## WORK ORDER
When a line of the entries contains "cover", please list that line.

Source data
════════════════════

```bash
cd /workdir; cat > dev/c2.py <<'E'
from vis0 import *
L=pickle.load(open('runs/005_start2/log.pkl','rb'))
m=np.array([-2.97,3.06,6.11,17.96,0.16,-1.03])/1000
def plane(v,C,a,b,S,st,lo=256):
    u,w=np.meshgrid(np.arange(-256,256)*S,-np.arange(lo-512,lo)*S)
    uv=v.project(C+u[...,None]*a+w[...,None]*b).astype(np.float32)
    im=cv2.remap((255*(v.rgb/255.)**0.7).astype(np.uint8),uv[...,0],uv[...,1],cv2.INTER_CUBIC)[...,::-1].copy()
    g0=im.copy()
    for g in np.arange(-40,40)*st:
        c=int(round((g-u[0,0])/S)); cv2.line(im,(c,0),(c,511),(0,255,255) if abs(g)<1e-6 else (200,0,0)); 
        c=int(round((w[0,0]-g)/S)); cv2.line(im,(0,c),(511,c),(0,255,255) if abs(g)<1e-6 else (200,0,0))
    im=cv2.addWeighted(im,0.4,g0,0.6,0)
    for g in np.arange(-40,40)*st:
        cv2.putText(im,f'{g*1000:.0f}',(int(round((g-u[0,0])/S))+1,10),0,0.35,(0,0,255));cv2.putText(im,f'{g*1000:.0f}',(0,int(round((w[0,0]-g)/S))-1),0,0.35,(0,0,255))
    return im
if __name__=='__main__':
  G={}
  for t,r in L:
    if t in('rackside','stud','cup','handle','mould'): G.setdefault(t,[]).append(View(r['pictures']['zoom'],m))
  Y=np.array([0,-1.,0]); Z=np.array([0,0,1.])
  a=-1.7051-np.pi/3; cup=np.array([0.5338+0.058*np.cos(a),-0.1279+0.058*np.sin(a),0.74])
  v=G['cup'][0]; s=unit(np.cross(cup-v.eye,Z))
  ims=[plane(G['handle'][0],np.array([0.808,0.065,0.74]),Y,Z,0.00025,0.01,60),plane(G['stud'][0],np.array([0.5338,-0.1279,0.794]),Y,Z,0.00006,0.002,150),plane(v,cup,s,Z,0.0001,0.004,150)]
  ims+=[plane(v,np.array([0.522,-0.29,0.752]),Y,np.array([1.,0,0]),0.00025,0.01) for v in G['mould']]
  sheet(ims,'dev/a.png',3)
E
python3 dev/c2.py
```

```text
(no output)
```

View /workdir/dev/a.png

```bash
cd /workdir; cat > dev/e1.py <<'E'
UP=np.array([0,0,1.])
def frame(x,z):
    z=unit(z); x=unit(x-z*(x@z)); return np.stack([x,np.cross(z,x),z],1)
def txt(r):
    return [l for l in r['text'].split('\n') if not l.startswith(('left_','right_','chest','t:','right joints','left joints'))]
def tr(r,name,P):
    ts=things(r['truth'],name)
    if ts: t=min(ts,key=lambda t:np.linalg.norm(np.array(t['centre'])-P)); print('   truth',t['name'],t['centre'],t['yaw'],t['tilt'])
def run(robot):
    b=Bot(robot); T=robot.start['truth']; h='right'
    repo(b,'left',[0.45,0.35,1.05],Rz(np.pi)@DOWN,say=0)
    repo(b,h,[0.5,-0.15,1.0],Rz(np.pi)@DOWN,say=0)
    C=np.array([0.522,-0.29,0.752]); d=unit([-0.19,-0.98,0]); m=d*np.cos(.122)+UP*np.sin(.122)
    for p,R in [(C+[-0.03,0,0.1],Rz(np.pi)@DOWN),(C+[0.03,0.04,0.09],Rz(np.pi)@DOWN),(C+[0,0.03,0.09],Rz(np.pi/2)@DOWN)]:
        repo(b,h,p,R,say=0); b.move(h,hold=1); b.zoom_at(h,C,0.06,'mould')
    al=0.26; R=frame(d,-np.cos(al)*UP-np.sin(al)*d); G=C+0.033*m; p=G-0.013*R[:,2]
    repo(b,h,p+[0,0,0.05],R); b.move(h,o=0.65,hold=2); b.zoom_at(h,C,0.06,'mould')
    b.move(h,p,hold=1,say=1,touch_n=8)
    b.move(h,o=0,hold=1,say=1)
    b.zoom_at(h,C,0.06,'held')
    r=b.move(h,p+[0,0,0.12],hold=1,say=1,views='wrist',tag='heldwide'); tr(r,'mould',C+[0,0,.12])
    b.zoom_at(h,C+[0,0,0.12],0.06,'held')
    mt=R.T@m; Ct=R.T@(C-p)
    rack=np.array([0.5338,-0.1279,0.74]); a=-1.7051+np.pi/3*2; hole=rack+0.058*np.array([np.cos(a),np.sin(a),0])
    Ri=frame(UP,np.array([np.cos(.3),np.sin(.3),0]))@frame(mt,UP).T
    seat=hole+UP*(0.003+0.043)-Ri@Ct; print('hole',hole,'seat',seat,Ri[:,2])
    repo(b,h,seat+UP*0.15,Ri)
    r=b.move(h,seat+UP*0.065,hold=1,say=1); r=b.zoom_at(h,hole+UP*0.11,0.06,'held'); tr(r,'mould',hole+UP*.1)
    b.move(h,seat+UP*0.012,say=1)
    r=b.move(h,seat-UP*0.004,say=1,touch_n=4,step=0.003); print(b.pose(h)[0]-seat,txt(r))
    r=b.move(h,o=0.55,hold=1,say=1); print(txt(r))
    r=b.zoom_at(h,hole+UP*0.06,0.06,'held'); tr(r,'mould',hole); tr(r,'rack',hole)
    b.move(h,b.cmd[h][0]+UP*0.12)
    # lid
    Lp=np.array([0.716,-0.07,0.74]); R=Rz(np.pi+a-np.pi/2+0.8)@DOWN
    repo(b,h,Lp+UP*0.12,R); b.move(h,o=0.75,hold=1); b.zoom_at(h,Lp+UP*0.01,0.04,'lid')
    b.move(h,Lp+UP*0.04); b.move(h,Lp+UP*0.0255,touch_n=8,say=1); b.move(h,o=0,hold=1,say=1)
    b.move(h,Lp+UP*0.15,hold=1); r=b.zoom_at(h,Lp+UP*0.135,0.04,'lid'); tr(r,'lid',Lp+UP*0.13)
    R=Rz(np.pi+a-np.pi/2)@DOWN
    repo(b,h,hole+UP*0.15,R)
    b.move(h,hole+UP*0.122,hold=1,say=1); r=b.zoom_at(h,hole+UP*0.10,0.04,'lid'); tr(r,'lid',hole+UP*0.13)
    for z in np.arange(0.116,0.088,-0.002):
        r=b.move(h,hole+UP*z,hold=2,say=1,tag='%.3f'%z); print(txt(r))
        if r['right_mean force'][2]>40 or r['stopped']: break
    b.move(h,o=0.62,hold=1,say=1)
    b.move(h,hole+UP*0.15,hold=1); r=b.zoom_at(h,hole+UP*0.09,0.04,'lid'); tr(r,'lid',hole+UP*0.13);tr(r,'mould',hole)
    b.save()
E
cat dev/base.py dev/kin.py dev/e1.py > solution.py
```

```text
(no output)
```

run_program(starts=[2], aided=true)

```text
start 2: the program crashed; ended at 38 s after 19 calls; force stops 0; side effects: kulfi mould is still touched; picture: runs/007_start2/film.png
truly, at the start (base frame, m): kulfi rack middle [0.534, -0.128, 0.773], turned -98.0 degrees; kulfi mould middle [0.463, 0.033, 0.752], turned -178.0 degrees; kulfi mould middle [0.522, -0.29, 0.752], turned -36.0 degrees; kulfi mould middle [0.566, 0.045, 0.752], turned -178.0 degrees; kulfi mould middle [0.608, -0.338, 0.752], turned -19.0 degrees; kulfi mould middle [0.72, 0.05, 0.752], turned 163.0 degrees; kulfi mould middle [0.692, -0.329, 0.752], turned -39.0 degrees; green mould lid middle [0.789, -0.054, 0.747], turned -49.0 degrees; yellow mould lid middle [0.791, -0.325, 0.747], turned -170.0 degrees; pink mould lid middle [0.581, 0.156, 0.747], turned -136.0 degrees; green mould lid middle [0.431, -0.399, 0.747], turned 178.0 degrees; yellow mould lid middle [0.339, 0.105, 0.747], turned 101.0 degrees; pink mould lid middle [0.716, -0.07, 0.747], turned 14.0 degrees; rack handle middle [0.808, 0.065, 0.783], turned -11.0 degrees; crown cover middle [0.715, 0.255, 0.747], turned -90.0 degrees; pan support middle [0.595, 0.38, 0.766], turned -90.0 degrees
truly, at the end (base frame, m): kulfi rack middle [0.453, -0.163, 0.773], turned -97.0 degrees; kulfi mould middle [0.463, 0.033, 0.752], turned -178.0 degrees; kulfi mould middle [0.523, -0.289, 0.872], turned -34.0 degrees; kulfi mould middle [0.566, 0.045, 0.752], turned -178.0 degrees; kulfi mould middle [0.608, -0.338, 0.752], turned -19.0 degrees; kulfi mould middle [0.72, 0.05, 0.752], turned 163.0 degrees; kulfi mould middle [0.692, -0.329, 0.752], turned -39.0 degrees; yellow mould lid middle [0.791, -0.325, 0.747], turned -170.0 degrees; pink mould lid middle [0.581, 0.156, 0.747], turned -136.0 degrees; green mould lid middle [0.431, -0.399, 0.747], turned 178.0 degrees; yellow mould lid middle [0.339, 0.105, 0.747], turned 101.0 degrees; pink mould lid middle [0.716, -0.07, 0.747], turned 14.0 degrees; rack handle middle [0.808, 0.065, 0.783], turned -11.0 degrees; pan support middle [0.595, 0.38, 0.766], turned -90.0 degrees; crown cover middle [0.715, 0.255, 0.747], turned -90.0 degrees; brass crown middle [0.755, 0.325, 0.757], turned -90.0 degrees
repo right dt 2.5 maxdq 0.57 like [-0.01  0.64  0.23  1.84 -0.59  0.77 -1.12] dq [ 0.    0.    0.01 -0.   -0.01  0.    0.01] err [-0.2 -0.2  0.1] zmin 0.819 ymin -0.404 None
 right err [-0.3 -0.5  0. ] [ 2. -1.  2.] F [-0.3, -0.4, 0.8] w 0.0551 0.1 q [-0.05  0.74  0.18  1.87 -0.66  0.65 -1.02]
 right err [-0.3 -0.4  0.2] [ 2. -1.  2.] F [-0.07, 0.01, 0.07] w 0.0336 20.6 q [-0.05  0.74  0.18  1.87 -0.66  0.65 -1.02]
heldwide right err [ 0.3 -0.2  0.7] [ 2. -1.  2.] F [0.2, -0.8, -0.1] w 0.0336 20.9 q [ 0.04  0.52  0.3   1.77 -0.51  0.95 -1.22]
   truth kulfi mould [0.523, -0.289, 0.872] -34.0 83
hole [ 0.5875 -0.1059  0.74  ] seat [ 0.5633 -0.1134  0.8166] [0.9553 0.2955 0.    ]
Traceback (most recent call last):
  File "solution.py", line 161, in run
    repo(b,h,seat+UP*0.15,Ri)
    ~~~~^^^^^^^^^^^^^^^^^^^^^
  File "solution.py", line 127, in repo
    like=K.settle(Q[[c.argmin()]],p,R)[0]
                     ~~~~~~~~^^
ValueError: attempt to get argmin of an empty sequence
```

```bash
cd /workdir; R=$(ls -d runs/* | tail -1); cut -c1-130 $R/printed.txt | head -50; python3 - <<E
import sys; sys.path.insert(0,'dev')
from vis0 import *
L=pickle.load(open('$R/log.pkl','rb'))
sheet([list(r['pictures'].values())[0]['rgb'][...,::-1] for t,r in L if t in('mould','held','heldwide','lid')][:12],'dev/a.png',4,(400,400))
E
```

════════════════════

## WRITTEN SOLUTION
truly, at the start (base frame, m): kulfi rack middle [0.534, -0.128, 0.773], turned -98.0 degrees; kulfi mould middle [0.463, 0.033, 0.752], turned -178.0 degrees; kulfi mould middle [0.522, -0.29, 0.752], turned -36.0 degrees; kulfi mould middle [0.566, 0.045, 0.752], turned -178.0 degrees; kulfi mould middle [0.608, -0.338, 0.752], turned -19.0 degrees; kulfi mould middle [0.72, 0.05, 0.752], turned 163.0 degrees; kulfi mould middle [0.692, -0.329, 0.752], turned -39.0 degrees; green mould lid middle [0.789, -0.054, 0.747], turned -49.0 degrees; yellow mould lid middle [0.791, -0.325, 0.747], turned -170.0 degrees; pink mould lid middle [0.581, 0.156, 0.747], turned -136.0 degrees; green mould lid middle [0.431, -0.399, 0.747], turned 178.0 degrees; yellow mould lid middle [0.339, 0.105, 0.747], turned 101.0 degrees; pink mould lid middle [0.716, -0.07, 0.747], turned 14.0 degrees; rack handle middle [0.808, 0.065, 0.783], turned -11.0 degrees; crown cover middle [0.715, 0.255, 0.747], turned -90.0 degrees; pan support middle [0.595, 0.38, 0.766], turned -90.0 degrees
truly, at the end (base frame, m): kulfi rack middle [0.453, -0.163, 0.773], turned -97.0 degrees; kulfi mould middle [0.463, 0.033, 0.752], turned -178.0 degrees; kulfi mould middle [0.523, -0.289, 0.872], turned -34.0 degrees; kulfi mould middle [0.566, 0.045, 0.752], turned -178.0 degrees; kulfi mould middle [0.608, -0.338, 0.752], turned -19.0 degrees; kulfi mould middle [0.72, 0.05, 0.752], turned 163.0 degrees; kulfi mould middle [0.692, -0.329, 0.752], turned -39.0 degrees; yellow mould lid middle [0.791, -0.325, 0.747], turned -170.0 degrees; pink mould lid middle [0.581, 0.156, 0.747], turned -136.0 degrees; green mould lid middle [0.431, -0.399, 0.747], turned 178.0 degrees; yellow mould lid middle [0.339, 0.105, 0.747], turned 101.0 degrees; pink mould lid middle [0.716, -0.07, 0.747], turned 14.0 degrees; rack handle middle [0.808, 0.065, 0.783], turned -11.0 degrees; pan support middle [0.595, 0.38, 0.766], turned -90.0 degrees; crown cover middle [0.715, 0.255, 0.747], turned -90.0 degrees; brass crown middle [0.755, 0.325, 0.757], turned -90.0 degrees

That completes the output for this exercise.